Mentre essi andavano così ragionando insieme, giunse un altro messo da parte della Regina, con una lettera la quale conteneva che il Re gli mandasse Bertoldo per ogni modo, ché, sentendosi ella un poco indisposta, voleva passare il tempo alquanto con le piacevolezze di lui. Ma ciò era al contrario, anzi ch'ella aveva fatto pensiero di farlo privar di vita, avendo inteso che per opera sua quelle matrone avevano ricevuto quello affronto dal Re, per lo quale erano in tanta rabbia che se l'avessero potuto aver nelle mani l'averiano lapidato. Il Re, letta la lettera, prestando fede alle parole della Regina, volto a Bertoldo, disse:

Re.  La Regina di nuovo mi t'ha mandato a domandare e dice ch'essendo alquanto indisposta vorrebbe che tu l'andasti un poco a trattenere e fargli passar l'umore con le tue piacevolezze.

Bertoldo.  Anco la volpe talora si finge inferma per trapolar i polastri.

Re.  A che proposito dici tu questo?

Bertoldo.  Perché né tigre, né femina fu mai senza vendetta.

Re.  Leggi qui, se tu sai leggere.

Bertoldo.  La prattica mi serve per libro.

Re.  Sdegno di donna nobile tosto passa via.

Bertoldo.  Le cernici coperte tengono un pezzo calda la cenere.

Re.  Non odi tu le buone parole ch'ella ti manda a dire?

Bertoldo.  Buone parole e tristi fatti ingannano i savi e i matti.

Re.  Orsù, chi ha d'andar vada, che l'acqua non è spada.

Bertoldo.  Chi è scottato dalla minestra calda soffia sulla fredda.

Re.  Da corsaro a corsaro non si perde altro che i barili vuoti.

Bertoldo.  Una cosa pensa il ghiotto, l'altra il tavernaro.

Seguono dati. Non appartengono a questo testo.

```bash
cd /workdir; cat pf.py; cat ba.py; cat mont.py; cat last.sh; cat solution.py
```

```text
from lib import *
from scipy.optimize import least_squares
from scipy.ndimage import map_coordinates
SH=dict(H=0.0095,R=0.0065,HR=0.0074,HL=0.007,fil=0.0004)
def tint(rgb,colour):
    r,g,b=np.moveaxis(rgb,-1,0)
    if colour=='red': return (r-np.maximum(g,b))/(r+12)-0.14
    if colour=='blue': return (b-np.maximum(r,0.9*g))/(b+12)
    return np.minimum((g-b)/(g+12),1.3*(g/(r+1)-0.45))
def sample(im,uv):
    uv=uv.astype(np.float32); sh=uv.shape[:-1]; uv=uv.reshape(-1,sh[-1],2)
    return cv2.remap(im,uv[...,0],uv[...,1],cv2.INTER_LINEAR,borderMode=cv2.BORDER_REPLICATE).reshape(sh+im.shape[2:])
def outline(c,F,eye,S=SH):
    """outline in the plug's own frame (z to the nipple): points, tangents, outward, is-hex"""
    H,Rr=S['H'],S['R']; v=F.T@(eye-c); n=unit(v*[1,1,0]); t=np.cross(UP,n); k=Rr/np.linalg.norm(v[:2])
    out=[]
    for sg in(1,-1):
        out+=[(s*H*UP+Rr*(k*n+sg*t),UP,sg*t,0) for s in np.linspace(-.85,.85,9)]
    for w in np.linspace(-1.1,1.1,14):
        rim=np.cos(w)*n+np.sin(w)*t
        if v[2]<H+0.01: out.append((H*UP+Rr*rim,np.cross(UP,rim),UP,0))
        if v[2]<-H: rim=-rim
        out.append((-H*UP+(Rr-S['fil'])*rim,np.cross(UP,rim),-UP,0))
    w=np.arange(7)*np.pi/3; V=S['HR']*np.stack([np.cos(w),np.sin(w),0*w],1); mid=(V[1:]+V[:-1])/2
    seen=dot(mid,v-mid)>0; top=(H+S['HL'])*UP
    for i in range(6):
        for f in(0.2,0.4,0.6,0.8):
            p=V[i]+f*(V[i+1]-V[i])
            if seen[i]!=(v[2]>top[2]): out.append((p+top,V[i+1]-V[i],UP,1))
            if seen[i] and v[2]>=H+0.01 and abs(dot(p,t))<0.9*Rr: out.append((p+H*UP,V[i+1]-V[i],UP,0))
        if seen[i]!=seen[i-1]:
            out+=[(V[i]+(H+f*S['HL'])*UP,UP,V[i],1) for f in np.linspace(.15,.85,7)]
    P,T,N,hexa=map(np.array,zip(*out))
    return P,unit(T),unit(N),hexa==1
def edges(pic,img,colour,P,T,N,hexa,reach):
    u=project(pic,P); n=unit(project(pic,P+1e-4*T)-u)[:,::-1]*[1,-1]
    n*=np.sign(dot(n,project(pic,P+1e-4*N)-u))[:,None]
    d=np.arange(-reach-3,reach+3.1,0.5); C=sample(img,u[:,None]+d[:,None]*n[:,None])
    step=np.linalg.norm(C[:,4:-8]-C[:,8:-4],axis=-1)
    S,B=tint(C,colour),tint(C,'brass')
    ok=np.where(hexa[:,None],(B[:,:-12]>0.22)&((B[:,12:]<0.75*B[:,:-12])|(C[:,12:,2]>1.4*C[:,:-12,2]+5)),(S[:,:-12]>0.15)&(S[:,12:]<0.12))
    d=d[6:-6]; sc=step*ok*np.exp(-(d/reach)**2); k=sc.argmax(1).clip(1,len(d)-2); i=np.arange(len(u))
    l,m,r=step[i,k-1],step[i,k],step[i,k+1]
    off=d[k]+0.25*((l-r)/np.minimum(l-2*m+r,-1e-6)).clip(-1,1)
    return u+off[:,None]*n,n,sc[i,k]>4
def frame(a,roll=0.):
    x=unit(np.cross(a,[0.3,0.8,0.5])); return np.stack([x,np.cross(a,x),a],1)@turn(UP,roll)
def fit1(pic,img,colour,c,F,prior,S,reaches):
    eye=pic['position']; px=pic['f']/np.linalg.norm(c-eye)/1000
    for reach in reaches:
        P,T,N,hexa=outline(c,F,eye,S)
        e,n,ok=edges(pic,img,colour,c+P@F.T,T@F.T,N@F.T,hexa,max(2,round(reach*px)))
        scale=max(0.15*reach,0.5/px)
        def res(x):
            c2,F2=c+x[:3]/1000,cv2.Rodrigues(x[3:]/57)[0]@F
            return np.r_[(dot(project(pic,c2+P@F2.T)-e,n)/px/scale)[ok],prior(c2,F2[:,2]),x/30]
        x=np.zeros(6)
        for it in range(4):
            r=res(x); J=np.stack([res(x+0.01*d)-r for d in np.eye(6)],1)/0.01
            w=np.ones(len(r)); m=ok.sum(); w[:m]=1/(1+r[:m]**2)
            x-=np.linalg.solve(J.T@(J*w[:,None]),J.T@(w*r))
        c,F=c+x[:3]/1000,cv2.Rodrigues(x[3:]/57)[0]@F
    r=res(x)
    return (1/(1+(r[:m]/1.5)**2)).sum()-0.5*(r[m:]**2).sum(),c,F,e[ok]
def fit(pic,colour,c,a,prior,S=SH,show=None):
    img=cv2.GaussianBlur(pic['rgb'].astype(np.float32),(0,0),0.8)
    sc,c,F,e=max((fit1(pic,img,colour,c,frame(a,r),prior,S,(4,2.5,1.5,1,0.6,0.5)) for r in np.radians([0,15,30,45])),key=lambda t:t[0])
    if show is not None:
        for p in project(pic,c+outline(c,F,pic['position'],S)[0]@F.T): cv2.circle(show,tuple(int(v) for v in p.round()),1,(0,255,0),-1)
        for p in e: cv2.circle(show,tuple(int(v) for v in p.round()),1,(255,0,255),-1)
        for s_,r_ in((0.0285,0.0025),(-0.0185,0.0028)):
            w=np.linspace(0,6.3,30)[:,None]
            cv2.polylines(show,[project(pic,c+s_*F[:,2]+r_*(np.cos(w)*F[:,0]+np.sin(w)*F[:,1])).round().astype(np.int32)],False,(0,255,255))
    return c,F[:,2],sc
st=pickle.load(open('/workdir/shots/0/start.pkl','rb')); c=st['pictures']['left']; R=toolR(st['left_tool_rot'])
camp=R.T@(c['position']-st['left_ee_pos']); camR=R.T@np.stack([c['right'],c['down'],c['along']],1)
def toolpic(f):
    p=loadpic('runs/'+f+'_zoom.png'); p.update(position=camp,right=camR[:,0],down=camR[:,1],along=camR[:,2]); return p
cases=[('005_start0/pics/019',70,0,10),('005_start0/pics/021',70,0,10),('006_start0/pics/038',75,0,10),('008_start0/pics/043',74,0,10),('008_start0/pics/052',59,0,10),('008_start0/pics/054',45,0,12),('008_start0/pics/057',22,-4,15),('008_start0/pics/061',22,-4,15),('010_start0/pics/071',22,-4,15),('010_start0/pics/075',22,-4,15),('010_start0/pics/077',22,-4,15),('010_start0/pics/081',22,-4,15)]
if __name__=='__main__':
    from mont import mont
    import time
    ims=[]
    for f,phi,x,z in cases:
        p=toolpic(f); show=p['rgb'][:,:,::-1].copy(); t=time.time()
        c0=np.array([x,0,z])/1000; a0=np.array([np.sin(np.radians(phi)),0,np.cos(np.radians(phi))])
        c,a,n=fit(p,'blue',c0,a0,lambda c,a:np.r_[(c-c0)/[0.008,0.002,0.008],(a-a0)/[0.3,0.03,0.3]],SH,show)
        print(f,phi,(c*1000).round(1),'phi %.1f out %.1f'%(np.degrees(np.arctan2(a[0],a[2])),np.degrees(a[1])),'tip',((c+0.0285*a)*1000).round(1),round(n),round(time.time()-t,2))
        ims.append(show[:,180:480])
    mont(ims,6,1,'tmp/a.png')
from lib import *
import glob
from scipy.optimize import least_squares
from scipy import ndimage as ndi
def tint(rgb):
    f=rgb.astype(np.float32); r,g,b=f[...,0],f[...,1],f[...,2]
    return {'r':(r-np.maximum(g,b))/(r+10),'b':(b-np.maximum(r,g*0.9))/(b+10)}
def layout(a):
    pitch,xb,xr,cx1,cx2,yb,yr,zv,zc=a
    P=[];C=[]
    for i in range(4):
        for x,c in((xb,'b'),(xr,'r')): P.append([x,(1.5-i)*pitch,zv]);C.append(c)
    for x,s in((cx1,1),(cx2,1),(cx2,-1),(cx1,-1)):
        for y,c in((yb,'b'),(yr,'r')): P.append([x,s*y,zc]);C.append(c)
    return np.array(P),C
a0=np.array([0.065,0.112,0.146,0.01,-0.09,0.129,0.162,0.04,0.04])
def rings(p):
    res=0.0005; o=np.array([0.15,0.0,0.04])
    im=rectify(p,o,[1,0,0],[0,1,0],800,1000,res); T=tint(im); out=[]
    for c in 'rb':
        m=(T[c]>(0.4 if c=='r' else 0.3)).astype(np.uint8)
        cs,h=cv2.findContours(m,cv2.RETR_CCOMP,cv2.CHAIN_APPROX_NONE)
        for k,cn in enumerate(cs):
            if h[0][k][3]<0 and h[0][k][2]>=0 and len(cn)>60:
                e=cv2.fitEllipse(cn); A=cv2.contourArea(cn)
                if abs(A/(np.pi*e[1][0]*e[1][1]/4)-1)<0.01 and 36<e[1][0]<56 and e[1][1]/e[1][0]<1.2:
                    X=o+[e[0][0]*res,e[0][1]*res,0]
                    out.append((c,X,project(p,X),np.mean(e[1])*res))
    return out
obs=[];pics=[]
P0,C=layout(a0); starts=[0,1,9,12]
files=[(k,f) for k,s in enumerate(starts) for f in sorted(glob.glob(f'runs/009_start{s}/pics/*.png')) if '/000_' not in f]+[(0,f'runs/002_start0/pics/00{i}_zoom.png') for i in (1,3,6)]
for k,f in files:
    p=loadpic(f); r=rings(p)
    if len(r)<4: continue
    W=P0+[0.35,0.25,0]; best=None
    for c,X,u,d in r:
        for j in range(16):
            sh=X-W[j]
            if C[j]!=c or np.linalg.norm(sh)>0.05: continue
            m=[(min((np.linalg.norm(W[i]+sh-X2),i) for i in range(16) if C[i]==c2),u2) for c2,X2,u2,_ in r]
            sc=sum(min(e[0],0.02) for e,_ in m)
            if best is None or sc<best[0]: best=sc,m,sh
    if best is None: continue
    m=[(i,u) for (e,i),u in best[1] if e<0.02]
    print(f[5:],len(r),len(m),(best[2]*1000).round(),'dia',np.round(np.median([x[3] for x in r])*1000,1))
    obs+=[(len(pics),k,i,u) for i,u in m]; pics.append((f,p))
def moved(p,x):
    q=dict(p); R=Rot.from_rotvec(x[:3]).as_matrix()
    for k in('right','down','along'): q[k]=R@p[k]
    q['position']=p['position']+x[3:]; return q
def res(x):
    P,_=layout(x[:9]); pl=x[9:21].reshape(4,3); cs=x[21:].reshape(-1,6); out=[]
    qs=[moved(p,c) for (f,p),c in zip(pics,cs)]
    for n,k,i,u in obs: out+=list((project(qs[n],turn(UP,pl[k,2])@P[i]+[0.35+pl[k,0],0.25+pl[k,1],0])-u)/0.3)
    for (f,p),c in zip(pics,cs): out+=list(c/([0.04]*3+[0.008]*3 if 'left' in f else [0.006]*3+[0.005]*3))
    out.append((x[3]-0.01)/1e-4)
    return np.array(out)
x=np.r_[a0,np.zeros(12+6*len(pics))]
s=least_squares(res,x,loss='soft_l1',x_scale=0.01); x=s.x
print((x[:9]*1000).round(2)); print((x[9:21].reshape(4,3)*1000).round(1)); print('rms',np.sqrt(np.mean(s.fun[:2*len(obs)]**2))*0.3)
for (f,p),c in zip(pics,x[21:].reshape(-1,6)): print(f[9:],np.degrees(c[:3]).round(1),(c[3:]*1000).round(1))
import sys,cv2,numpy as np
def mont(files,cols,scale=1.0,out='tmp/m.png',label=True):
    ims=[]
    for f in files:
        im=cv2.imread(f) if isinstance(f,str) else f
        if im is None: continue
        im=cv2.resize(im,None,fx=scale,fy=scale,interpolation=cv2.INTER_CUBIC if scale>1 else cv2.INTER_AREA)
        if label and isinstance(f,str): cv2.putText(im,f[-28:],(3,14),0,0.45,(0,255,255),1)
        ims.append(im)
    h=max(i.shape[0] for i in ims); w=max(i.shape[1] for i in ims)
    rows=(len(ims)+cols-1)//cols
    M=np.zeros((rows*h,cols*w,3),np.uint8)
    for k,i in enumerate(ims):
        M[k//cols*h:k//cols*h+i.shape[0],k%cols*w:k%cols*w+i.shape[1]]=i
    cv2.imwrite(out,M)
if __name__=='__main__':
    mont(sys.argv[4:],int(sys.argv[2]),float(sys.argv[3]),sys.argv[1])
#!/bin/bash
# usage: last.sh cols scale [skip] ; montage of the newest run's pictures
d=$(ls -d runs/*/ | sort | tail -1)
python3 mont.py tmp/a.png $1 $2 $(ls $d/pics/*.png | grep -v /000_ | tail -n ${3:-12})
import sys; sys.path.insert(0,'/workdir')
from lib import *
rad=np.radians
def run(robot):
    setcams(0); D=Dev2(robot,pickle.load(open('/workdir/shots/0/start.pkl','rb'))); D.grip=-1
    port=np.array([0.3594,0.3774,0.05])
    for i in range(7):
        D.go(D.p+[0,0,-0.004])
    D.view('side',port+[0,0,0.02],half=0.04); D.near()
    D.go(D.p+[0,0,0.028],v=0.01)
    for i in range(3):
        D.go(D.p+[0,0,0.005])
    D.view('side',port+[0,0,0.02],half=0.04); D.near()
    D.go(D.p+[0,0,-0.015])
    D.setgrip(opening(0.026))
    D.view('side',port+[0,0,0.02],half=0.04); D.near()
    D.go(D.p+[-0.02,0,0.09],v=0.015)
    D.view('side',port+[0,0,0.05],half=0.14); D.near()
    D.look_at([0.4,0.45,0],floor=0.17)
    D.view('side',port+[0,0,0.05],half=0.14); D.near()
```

Re.  Il far servizio mai non si perde.

Bertoldo.  Servizio con danno, Dio ti dia il mal anno.

Re.  Non aver paura di nulla nella mia corte.

Bertoldo.  Meglio è esser uccello di campagna che di gabbia.

Re.  Orsù, non ti far bramar più; va' via, perché cosa tanto pregata poco è poi grata.

Bertoldo.  Tristo colui che essempio ad altrui.

Re.  Chi sta più, vorrebbe star più.

Bertoldo.  Chi spinge la nave in mare sta sulla riva.

Re.  Orsù, va' dove ti mando, e non temere.

Bertoldo.  Quando il bue va alla mazza, suda dinanzi e trema di dietro.

Re.  Fa' un animo di leone e va' via arditamente.

Bertoldo.  Non può far animo di leone chi ha il cuore di pecora.

Re.  Va' via sicuramente, che la Regina non ha più odio teco, ma s'è passata quella burla in riso.

Bertoldo.  Riso di signore, sereno di verno, cappello di matto, trotto di mula vecchia, fanno una primiera di pochi punti.

Re.  Non ti far più aspettare perché ogni tardanza è poi noiosa.

Bertoldo.  Orsù, io vado, poiché tu me lo comandi; vada come si vuole, in ogni modo, o per l'uscio o per la porta bisogna entrarvi.